О непростой судьбе детей сороковых – из первых уст

Тетя Галя, а именно под таким именем в деревне Жгунская Буда знают Анну Теленченко, – обладатель нагрудных знаков «Ударник коммунистического труда», «Ударник 10-й пятилетки», десятков грамот и благодарностей. Она – рекордсмен по надоям и мать пятерых детей. На ее долю выпало немало страданий, но несмотря ни на что Анна Ивановна и сегодня представляет собой образец оптимизма и жизнелюбия. По сегодняшний день ее главным девизом остаются слова: «Трудишься – значит, живешь».

– Я родилась спустя две недели после Победы – 25 мая 1945 года. Но война наложила отпечаток на всю мою жизнь. Это и сожженный гитлеровцами дом, и постоянный голод, и ранняя смерть отца, и невозможность получить образование, кроме четырех классов местной школы. Вместе с тем, я преисполнена радостью за моих детей, внуков и правнуков. Им досталось все то, о чем мечтали мы, рожденные после самой кровопролитной войны в мире, к чему шли сквозь годы упорного и, не побоюсь этого слова, героического труда. Впрочем, все по порядку.

Галя – Аня

Анной в «метрике» меня запи­сали по настоянию отца и его родных. Мама же всю жизнь называла меня Галей, как и все близкие. Да я и сама узнала о настоящем имени лишь тогда, когда устроилась на работу в колхоз. До сих пор помню, как директор ругался, что некая Анна Теленченко за неделю так и не соизволила явиться на ферму. Когда же я возразила, мол, здесь я и ни одного прогула не допустила, получила в ответ гневное высказывание: ты, Галя, тунеядку не защищай…

Детство вспоминается тяжело. Мое появление на свет родных не обрадовало. Да и чему радоваться-то? Ни крыши над головой, ни сытости. А тут – ребенок. Сколько себя помню, всегда хотела есть. Братья позже вспоминали, что первыми моими словами были «дай-дай». Рада была любому кусочку хлеба.
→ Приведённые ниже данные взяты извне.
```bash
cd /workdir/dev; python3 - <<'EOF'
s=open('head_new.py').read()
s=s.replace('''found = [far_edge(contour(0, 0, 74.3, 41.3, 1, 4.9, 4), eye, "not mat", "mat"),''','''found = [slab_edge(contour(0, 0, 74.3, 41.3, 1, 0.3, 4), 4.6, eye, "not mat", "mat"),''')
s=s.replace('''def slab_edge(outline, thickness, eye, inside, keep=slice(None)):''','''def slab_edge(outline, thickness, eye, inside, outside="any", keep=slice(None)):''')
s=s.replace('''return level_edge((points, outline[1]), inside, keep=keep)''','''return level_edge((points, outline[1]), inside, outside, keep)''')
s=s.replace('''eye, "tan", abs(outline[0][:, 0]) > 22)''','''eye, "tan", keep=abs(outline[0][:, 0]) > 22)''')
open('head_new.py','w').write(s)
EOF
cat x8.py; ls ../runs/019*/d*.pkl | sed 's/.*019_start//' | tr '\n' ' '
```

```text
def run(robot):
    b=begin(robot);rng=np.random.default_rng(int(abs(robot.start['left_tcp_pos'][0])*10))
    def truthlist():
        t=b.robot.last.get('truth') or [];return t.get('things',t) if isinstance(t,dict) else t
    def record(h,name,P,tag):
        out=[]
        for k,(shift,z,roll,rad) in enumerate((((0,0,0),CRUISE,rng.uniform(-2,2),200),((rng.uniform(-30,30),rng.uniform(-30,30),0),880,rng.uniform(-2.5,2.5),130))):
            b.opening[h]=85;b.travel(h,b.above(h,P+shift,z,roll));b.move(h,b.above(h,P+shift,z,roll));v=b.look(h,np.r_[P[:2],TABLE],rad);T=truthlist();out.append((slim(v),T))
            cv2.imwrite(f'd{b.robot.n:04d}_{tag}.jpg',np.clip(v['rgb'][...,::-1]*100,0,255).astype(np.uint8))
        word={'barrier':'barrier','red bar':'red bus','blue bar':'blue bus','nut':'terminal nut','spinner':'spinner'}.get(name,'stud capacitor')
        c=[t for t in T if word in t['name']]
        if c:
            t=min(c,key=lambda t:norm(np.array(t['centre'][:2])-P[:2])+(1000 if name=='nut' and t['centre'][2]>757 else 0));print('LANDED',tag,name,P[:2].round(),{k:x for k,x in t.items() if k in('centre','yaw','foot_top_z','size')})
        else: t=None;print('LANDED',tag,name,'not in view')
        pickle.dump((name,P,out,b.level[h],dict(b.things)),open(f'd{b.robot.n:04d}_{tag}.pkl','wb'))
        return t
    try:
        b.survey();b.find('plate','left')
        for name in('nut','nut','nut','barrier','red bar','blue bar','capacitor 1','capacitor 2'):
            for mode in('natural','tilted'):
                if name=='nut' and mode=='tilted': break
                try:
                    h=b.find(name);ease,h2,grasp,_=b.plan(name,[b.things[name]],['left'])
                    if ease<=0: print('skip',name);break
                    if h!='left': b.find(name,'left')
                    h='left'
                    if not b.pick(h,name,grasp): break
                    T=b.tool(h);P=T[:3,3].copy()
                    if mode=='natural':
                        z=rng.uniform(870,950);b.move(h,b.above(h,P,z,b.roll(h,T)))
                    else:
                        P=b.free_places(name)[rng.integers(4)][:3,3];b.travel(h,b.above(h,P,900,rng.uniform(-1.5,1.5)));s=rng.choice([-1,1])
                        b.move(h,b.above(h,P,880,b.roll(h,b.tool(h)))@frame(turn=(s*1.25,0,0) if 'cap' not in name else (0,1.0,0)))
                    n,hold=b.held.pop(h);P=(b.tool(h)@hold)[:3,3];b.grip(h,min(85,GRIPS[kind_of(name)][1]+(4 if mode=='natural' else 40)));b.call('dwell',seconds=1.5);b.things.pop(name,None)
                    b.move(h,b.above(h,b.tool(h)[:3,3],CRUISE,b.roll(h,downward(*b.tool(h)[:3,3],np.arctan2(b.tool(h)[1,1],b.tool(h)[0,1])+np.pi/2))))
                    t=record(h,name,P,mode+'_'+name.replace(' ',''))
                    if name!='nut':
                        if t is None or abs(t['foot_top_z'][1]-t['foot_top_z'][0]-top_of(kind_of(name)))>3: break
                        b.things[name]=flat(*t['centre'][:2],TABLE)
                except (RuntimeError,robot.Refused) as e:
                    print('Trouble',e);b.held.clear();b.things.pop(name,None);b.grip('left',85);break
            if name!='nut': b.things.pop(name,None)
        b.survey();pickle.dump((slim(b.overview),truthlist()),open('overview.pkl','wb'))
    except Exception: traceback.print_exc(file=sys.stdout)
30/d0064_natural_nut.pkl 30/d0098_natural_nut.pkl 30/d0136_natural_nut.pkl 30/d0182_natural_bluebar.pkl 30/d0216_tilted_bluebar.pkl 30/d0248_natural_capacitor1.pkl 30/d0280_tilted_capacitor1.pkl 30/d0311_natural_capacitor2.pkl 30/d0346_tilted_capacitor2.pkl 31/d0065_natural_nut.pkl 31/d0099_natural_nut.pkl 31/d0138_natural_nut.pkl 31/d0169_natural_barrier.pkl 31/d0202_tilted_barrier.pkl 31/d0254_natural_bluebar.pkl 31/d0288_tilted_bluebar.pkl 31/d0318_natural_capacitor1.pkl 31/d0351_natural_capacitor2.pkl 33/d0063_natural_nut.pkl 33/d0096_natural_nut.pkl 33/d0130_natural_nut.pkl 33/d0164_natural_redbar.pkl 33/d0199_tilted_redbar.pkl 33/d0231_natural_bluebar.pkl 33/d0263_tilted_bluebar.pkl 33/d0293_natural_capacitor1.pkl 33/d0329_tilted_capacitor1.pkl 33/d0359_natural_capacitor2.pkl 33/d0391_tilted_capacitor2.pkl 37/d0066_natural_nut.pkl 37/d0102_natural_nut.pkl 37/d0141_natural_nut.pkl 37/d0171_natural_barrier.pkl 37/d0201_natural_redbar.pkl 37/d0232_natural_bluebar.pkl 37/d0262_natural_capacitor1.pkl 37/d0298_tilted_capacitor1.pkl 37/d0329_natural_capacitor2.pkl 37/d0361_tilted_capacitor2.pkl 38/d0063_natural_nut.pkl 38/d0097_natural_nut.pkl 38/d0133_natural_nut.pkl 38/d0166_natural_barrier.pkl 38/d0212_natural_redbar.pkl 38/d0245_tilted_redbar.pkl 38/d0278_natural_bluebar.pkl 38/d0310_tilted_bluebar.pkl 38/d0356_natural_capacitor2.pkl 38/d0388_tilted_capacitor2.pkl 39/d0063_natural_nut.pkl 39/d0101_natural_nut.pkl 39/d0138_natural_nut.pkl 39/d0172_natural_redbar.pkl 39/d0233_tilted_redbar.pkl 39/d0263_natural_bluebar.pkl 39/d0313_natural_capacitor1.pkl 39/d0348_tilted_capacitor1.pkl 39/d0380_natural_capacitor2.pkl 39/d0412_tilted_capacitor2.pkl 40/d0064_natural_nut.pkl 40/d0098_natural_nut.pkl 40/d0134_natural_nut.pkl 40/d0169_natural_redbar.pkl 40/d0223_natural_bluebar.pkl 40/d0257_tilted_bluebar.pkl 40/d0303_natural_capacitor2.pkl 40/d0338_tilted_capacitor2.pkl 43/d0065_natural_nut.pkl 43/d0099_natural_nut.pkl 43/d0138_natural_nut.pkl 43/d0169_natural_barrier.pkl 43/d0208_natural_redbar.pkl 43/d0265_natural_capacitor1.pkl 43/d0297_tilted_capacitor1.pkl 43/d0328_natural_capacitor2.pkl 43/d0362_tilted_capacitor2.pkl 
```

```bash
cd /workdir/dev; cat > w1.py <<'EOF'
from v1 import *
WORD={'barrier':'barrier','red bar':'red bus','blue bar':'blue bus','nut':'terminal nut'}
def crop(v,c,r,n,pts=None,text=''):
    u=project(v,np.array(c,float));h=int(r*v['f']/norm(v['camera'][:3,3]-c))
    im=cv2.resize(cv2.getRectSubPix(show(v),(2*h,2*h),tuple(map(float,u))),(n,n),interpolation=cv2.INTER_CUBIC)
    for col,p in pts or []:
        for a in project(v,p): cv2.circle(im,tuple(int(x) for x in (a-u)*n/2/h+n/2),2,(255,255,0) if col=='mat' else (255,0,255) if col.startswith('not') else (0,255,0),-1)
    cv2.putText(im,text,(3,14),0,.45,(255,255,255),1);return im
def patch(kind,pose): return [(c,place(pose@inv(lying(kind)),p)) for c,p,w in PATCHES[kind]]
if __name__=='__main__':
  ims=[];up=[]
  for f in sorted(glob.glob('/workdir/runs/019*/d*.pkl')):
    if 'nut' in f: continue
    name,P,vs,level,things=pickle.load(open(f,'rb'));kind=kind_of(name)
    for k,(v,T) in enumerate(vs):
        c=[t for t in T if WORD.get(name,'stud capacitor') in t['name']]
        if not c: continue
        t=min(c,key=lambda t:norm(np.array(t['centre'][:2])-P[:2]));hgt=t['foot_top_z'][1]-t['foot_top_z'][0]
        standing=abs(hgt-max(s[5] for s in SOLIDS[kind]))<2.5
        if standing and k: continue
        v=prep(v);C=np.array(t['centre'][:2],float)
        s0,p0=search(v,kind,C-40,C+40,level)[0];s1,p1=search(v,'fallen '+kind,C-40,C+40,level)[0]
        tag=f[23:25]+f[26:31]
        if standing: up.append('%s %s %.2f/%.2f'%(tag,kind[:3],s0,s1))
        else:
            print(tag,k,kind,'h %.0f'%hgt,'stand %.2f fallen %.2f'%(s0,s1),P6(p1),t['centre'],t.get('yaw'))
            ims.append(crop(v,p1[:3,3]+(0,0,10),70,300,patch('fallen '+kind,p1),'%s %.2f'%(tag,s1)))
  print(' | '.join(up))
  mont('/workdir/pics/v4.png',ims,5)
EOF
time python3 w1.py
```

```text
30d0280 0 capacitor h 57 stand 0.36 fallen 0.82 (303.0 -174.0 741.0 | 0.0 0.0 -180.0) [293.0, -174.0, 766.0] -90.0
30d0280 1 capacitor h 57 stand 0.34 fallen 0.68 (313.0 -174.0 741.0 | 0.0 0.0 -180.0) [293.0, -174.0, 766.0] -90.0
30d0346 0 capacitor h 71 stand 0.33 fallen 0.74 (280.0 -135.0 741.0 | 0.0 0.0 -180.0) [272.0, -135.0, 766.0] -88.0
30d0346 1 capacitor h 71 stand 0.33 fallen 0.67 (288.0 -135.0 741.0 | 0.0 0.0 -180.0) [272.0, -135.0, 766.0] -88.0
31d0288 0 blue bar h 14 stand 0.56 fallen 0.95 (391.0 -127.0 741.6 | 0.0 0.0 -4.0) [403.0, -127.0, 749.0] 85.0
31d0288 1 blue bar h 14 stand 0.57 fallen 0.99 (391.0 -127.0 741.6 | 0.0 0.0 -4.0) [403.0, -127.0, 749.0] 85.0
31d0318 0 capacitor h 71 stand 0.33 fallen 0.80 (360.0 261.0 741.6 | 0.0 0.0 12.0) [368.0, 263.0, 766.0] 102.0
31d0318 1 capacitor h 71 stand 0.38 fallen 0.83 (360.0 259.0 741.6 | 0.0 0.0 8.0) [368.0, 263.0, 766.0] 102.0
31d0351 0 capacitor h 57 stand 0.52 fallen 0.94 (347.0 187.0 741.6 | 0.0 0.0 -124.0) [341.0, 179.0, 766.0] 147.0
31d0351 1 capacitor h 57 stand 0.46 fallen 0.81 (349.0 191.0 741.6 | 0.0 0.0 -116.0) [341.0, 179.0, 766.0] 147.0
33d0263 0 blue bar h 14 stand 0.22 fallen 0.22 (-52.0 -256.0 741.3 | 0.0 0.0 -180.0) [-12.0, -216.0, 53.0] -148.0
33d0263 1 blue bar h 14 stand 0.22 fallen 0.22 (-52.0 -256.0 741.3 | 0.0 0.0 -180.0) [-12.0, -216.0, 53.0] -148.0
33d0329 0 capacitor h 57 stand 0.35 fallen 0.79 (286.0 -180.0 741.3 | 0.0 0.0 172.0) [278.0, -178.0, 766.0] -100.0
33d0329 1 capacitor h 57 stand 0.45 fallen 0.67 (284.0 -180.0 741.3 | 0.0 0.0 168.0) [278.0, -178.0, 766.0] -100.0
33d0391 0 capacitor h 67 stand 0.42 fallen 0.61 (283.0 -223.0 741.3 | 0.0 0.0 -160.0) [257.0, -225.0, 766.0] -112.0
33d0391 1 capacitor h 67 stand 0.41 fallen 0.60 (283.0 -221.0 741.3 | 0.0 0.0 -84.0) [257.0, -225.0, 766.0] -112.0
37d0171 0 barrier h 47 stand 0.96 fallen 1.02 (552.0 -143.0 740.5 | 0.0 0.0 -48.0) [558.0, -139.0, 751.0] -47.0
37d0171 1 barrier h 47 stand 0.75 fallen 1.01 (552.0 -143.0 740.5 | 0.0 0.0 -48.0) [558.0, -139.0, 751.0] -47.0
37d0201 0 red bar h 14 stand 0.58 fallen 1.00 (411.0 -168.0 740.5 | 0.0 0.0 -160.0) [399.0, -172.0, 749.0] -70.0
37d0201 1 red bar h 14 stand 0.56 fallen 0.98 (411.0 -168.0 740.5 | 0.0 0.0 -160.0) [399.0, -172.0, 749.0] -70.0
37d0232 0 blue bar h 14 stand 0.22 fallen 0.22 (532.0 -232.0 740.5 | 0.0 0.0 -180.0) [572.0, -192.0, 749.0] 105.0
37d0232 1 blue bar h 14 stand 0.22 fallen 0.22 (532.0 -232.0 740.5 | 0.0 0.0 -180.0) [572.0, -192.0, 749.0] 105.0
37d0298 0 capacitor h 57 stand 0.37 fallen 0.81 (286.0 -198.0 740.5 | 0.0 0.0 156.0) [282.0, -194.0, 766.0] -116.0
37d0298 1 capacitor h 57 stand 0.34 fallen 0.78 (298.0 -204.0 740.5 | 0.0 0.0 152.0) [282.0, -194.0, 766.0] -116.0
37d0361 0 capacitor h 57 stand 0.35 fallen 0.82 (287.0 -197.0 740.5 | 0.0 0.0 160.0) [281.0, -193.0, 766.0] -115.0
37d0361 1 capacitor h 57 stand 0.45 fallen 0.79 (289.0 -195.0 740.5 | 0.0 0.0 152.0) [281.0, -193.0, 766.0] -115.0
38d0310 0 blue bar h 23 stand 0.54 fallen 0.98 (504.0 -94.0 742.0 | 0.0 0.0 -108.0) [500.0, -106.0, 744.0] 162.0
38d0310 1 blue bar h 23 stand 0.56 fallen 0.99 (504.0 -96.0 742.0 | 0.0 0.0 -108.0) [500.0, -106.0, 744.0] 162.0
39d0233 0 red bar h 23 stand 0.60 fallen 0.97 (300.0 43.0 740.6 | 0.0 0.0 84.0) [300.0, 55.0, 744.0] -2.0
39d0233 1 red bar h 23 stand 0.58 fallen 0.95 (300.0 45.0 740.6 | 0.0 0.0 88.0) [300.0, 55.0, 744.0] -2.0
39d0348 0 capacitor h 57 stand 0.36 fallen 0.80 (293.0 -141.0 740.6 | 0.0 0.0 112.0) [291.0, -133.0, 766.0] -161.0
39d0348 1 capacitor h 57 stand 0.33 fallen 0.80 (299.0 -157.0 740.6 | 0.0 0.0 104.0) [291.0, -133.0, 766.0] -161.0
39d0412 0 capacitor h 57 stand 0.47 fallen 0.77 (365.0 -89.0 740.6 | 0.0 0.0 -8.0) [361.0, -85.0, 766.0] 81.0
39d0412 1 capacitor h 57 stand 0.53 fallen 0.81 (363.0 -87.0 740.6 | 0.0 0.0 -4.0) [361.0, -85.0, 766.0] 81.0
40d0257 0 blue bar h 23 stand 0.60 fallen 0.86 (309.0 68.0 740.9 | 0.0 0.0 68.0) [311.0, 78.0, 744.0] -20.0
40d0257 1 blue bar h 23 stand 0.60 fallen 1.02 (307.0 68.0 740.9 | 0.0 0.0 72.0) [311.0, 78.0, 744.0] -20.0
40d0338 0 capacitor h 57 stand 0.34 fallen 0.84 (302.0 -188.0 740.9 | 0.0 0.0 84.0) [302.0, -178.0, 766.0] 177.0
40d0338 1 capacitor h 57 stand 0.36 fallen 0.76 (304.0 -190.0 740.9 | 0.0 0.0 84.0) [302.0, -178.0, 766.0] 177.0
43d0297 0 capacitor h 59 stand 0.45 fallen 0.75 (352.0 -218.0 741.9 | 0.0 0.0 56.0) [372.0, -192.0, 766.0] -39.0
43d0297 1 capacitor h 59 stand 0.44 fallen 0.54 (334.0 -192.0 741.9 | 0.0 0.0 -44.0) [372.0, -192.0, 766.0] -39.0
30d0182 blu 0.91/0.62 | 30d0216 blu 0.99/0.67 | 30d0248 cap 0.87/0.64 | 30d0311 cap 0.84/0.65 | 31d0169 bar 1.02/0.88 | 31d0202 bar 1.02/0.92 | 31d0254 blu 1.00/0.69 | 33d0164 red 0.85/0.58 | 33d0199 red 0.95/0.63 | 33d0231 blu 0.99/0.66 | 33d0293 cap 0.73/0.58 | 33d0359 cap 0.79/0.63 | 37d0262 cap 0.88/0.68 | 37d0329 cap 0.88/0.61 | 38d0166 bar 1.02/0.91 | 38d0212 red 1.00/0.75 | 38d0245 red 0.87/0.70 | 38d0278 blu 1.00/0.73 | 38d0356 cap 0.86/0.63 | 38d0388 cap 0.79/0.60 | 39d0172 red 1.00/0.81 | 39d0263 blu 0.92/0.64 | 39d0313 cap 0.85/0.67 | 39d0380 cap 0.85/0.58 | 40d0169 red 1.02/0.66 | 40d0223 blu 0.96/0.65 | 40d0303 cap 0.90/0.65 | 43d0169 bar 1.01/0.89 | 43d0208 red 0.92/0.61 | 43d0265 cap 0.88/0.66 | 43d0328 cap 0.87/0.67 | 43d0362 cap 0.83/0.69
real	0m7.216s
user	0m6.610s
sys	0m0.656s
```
Брат Митя сразу после войны поступил в фабрично-заводское училище в Гомеле. Он и стал моим кормильцем. Учащихся в то время питанием обеспечивало государство. Он украдкой собирал все недоеденные кусочки хлеба в узелок. На выходные «зайцем» приезжал на товарном поезде до Зябровки, пять километров шел пешком до Жгунской Буды. И все для того, чтобы порадовать сестренку.

Брат, сделав все по хозяйству, уже на следующий день собирался на учебу. В то время с опозданиями было строго. Его однокурсник Кузьма с соседней улицы как-то замешкался и не успел на поезд. Уже на следующий день он был строго наказан: несколько дней провел за решеткой.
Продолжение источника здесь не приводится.